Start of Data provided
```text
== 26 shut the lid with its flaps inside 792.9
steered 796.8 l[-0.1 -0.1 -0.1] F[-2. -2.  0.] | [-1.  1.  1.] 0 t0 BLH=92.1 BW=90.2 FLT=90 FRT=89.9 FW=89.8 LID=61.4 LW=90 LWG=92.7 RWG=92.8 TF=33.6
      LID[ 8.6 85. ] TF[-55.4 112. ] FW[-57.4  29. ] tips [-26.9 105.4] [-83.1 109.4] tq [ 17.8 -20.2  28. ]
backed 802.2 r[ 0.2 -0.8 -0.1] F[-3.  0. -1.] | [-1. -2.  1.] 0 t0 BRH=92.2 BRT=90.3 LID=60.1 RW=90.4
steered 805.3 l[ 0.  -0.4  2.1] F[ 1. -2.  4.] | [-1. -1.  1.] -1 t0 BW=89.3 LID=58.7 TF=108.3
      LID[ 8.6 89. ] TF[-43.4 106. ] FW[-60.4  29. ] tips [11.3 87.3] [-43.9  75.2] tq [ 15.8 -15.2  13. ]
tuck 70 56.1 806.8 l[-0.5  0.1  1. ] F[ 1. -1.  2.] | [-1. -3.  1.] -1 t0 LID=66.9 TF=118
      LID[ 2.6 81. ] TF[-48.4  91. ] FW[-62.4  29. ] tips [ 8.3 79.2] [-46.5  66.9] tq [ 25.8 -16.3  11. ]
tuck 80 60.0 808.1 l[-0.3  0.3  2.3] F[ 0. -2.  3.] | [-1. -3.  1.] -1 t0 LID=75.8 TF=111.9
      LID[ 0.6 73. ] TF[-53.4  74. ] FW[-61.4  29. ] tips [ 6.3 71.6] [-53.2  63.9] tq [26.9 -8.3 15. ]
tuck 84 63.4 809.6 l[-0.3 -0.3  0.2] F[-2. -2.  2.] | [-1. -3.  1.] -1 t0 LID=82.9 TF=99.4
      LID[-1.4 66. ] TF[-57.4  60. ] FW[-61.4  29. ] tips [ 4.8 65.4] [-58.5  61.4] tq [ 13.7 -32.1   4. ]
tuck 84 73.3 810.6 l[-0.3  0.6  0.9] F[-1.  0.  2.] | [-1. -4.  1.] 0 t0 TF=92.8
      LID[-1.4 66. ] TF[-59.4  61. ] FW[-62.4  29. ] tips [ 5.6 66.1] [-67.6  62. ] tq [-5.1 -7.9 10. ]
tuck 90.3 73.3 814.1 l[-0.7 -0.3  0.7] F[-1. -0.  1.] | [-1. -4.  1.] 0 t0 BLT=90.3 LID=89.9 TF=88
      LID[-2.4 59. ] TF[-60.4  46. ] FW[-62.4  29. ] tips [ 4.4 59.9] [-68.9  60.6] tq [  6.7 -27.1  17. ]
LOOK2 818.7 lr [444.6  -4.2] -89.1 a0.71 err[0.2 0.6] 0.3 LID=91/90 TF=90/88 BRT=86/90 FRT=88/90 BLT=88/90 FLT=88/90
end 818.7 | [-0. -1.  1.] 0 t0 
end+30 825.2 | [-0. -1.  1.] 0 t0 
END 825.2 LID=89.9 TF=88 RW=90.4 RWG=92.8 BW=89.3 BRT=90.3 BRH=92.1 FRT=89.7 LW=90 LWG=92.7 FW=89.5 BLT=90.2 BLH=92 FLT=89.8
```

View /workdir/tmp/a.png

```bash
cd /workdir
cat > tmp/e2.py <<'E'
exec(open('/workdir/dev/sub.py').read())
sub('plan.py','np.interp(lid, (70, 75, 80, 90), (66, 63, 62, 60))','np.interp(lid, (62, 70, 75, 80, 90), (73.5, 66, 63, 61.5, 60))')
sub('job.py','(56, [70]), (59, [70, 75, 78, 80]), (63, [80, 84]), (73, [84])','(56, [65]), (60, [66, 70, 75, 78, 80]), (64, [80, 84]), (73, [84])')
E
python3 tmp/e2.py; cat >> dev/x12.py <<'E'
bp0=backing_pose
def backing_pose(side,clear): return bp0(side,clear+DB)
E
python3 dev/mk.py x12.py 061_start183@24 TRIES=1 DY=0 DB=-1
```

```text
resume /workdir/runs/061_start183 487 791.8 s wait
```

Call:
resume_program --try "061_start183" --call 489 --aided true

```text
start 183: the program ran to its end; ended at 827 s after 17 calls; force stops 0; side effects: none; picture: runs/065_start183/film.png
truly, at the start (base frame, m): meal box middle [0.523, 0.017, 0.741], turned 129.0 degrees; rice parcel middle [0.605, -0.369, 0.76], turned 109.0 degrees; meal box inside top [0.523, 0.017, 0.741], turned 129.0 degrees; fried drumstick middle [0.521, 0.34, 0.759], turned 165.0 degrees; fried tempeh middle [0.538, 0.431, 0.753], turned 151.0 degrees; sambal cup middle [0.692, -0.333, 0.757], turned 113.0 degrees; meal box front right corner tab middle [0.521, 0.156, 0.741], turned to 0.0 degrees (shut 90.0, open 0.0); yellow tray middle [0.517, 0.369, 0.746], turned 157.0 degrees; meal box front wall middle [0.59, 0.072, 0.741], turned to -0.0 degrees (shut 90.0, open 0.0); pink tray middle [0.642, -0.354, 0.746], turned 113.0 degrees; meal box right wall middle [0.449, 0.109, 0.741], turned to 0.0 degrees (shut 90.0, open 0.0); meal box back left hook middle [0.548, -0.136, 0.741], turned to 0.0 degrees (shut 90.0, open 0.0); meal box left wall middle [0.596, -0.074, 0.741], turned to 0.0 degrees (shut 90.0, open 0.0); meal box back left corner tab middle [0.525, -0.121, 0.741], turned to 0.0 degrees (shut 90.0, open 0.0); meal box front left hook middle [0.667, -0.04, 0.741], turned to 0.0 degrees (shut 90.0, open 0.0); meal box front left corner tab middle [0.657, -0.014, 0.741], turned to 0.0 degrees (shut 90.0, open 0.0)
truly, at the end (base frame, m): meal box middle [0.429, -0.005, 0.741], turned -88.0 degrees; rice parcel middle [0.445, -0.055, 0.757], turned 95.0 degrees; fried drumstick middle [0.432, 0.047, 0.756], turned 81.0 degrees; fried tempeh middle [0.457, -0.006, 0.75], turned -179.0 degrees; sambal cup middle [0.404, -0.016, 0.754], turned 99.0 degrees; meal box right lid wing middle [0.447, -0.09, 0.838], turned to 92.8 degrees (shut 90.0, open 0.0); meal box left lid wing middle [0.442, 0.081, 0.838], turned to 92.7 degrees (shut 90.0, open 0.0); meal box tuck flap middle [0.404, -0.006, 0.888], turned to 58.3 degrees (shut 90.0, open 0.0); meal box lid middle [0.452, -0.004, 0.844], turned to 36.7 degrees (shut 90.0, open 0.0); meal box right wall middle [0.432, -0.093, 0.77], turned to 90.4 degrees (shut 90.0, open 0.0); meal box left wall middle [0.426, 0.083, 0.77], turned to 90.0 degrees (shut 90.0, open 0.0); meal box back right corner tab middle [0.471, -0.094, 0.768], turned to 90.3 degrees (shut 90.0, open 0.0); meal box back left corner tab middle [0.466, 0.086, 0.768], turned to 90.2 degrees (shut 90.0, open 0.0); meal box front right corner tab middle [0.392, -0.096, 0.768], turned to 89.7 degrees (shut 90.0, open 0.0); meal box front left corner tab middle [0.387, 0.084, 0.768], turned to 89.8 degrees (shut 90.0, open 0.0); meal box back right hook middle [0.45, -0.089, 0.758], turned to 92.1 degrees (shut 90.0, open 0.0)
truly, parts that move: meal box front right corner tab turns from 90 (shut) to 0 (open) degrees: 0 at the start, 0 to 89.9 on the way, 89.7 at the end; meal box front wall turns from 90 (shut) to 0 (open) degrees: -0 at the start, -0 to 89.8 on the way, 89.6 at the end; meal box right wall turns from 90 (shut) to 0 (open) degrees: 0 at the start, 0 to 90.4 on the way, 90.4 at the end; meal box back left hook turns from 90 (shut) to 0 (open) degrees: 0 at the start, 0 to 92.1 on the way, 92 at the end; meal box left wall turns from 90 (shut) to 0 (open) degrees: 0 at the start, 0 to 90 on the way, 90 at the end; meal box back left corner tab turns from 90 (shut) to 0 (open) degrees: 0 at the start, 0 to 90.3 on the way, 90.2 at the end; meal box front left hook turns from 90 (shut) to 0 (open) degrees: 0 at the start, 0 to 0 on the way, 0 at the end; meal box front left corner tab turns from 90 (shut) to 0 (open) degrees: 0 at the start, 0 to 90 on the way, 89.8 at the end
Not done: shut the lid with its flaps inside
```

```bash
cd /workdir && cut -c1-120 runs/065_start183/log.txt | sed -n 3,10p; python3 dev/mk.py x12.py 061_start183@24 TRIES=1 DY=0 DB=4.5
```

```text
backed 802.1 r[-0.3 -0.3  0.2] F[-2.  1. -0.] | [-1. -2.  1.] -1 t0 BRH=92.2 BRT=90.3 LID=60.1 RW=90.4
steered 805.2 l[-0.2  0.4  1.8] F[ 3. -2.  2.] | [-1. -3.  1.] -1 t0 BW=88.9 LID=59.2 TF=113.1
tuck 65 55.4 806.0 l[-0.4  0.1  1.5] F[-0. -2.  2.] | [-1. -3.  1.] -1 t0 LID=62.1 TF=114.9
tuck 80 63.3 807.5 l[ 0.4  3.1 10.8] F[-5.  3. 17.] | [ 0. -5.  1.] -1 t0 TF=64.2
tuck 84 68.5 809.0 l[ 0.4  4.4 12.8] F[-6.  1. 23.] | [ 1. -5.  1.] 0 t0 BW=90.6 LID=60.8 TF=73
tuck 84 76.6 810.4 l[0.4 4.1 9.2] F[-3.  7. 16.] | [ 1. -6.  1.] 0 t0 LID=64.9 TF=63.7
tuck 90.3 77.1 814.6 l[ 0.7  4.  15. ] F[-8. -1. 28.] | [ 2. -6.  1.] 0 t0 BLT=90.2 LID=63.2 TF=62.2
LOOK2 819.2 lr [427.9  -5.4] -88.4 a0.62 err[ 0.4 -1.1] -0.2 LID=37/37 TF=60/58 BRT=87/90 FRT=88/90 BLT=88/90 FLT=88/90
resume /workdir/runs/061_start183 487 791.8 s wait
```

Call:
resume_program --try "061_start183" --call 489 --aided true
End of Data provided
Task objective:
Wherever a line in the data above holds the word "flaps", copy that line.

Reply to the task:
== 26 shut the lid with its flaps inside 792.9
Not done: shut the lid with its flaps inside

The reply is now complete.